Departmental Colloquia: Veronika Rockova

VERONIKA ROCKOVA 

 

 

Department of Econometrics and Statistics
University of Chicago Booth School of Business

 

 

On Theory for BART

 

ABSTRACT

Since their inception in the 1980¹s, regression trees have been one of the more widely used non-parametric prediction methods. Tree-structured methods yield a histogram reconstruction of the regression surface, where the bins correspond to terminal nodes of recursive partitioning. Trees are powerful, yet susceptible to over-fitting. Strategies against overfitting have traditionally relied on pruning greedily grown trees. The Bayesian framework offers an alternative remedy against overfitting through priors. Roughly  speaking, a good prior charges smaller trees where overfitting does not occur. While the consistency of random histograms, trees and their ensembles has been studied quite extensively, the theoretical understanding of the Bayesian counterparts has been missing. In this paper, we take first steps towards understanding why/when do Bayesian trees and forests not overfit.
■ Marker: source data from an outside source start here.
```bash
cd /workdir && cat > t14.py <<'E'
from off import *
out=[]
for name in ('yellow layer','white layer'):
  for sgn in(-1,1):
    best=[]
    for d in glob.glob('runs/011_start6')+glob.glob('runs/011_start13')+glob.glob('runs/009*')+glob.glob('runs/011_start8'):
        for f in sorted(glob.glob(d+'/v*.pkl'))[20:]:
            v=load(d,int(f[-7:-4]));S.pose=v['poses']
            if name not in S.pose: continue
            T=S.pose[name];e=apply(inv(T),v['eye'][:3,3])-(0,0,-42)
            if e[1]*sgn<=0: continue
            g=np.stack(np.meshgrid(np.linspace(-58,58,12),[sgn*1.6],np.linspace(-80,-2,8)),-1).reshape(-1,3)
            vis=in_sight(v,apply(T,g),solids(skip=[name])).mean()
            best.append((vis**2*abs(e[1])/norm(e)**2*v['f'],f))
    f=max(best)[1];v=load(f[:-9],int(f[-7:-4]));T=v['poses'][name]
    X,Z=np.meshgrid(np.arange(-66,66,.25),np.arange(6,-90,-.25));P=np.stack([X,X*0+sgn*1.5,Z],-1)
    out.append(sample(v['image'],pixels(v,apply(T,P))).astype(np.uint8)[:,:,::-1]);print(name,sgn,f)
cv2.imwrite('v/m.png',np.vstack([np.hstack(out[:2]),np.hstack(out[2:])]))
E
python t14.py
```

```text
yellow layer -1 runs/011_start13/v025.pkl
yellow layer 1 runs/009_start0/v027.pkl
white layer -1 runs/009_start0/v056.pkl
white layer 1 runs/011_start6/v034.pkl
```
To address this question, we study the speed at which the posterior concentrates around the true smooth regression function. We propose a spike-and-tree variant of the popular Bayesian CART prior and establish new theoretical results showing that regression trees (and forests) (a) are capable of recovering smooth regression surfaces (with smoothness not exceeding one), achieving optimal rates up to a log factor, (b) can adapt to the unknown level of smoothness and (c) can perform effective dimension reduction when p > n. Going further, we also show semi and non-parametric Bernstein-von Mises theorems showing that BART is fundamentally justified from a frequentist point of view. These results provide a piece of missing theoretical evidence explaining why Bayesian trees (and additive variants thereof) have worked so well in practice.